Hypomania may be deceiving; it is frequently felt as an increase in energy, which can feel wonderful and even boost productivity and creativity. As a result, a person suffering from it may deny that anything is wrong. Manic symptoms vary greatly, but characteristics may include increased energy, activity, and restlessness; euphoric mood and extreme optimism; extreme irritability; racing thoughts, unusually fast speech, or thoughts that jump from one idea to the next; distractibility and lack of concentration; decreased need for sleep; an unrealistic belief in one’s abilities and ideas; poor judgment; reckless behavior, including spending sprees and dangerous driving, or risky impulsive behavior.

The length of high moods and the regularity with which they alternate with depressive moods can vary greatly between people. Rapid cycling, or frequent fluctuation, is not rare and is characterized as at least four episodes each year.

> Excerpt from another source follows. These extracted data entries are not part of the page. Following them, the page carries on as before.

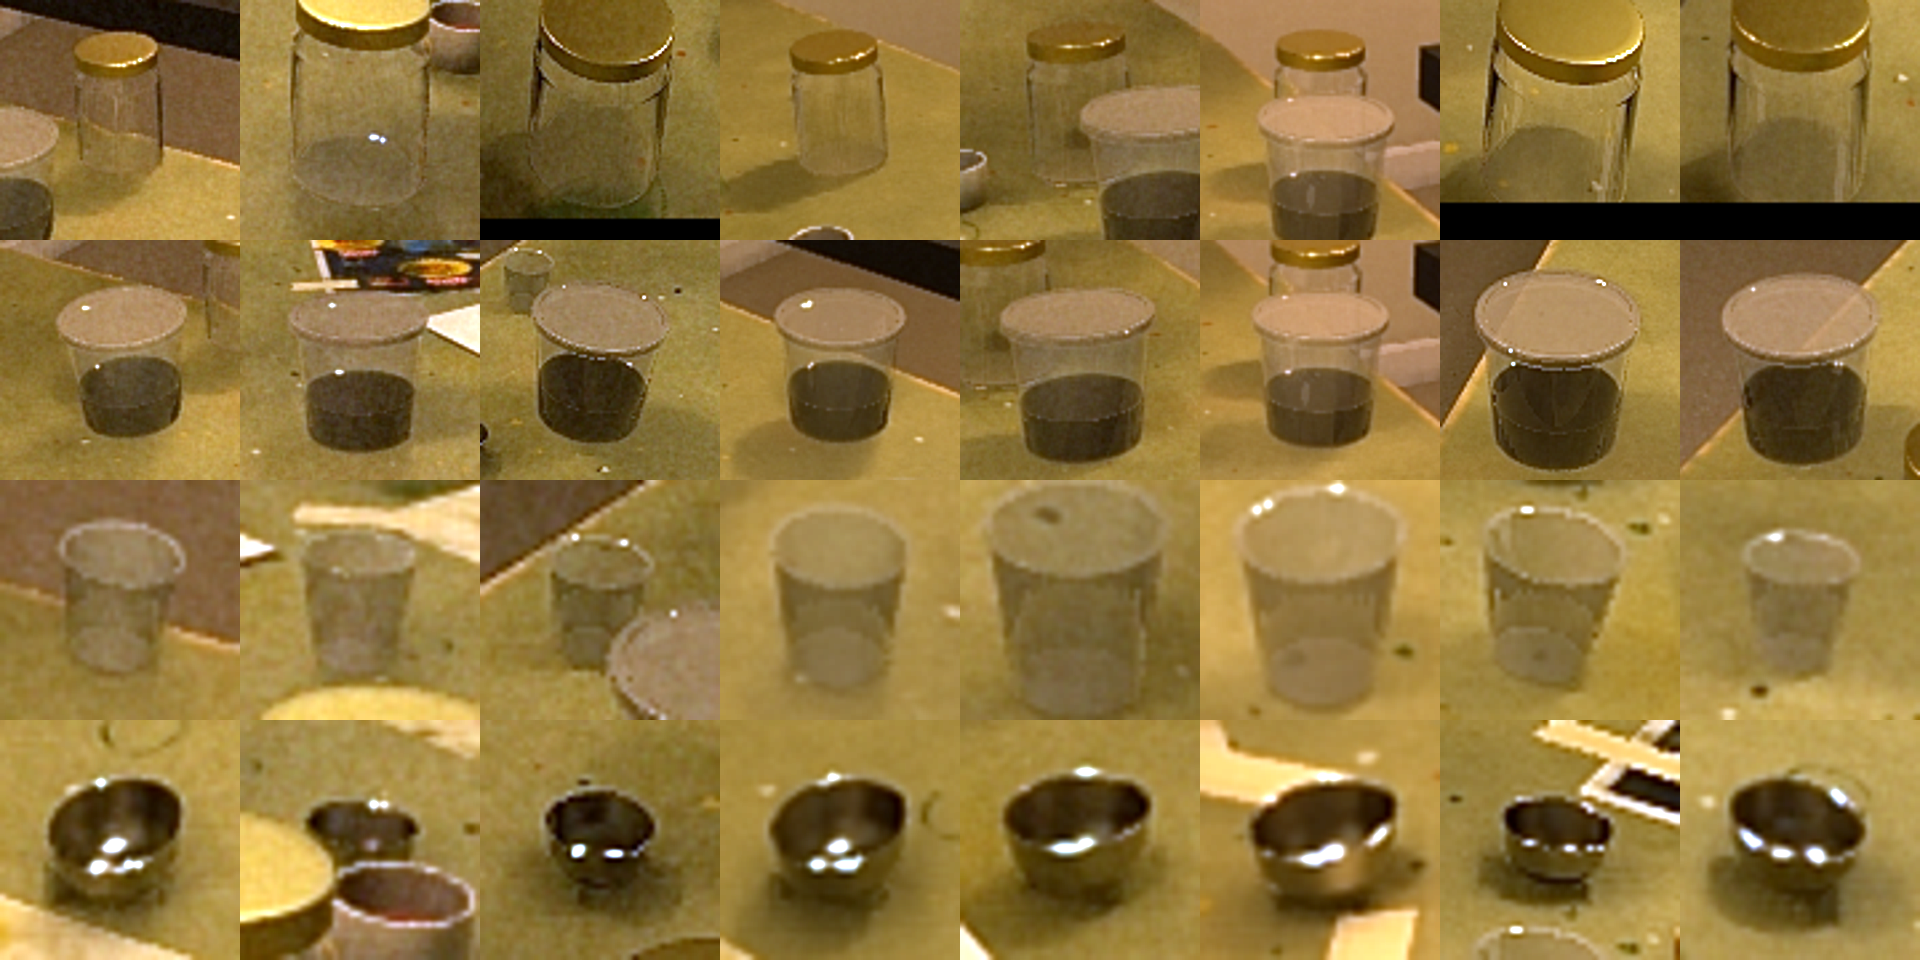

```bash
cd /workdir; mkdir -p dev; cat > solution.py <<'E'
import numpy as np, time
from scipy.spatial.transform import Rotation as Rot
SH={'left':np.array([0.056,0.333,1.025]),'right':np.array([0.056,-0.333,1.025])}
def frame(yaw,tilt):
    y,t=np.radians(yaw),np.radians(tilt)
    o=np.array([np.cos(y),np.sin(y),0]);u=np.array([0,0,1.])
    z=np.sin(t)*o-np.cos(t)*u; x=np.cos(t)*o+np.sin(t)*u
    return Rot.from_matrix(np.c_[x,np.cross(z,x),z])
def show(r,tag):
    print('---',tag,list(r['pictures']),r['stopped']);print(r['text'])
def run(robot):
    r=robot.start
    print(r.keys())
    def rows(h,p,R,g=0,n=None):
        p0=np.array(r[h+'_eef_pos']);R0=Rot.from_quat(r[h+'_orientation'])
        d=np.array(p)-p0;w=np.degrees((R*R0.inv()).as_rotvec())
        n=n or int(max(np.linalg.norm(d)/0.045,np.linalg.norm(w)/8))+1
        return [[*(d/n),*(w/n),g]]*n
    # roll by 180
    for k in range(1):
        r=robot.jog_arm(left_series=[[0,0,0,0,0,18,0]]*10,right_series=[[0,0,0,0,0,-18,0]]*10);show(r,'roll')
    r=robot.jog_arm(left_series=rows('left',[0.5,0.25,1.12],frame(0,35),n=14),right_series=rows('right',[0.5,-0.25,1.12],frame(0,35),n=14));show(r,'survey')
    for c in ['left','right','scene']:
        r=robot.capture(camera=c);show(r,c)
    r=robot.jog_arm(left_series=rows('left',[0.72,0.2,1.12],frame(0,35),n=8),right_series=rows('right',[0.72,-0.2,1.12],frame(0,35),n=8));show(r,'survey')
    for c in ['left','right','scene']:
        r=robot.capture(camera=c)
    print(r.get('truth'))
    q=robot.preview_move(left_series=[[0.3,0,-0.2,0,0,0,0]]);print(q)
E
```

The degree and duration of depressive symptoms in bipolar disorder vary greatly, just as there is substantial variety in manic symptoms. Symptoms include a persistently sad, anxious, or empty mood; feelings of hopelessness or pessimism; feelings of guilt, worthlessness, or helplessness; a loss of interest or pleasure in previously enjoyed activities, including sex; decreased energy and feelings of fatigue or being “slowed down”; difficulty concentrating, remembering, or making decisions; restlessness or irritability; oversleeping or an inability to sleep or stay asleep; change in appetite and/or

Mania and depression symptoms frequently coexist in “mixed” episodes. Agitation, difficulty sleeping, a major change in appetite, psychosis, and suicidal ideation are all symptoms of a mixed condition. At certain times, a person may feel both melancholy and energetic.

Bipolar disorder often manifests itself in persons in their late teens or early twenties, while symptoms can arise in toddlers as young as six years old. According to the DSM-5, the typical age of the first episode of mania, hypomania, or depression is 18 years old for bipolar I and the mid-20s for bipolar II.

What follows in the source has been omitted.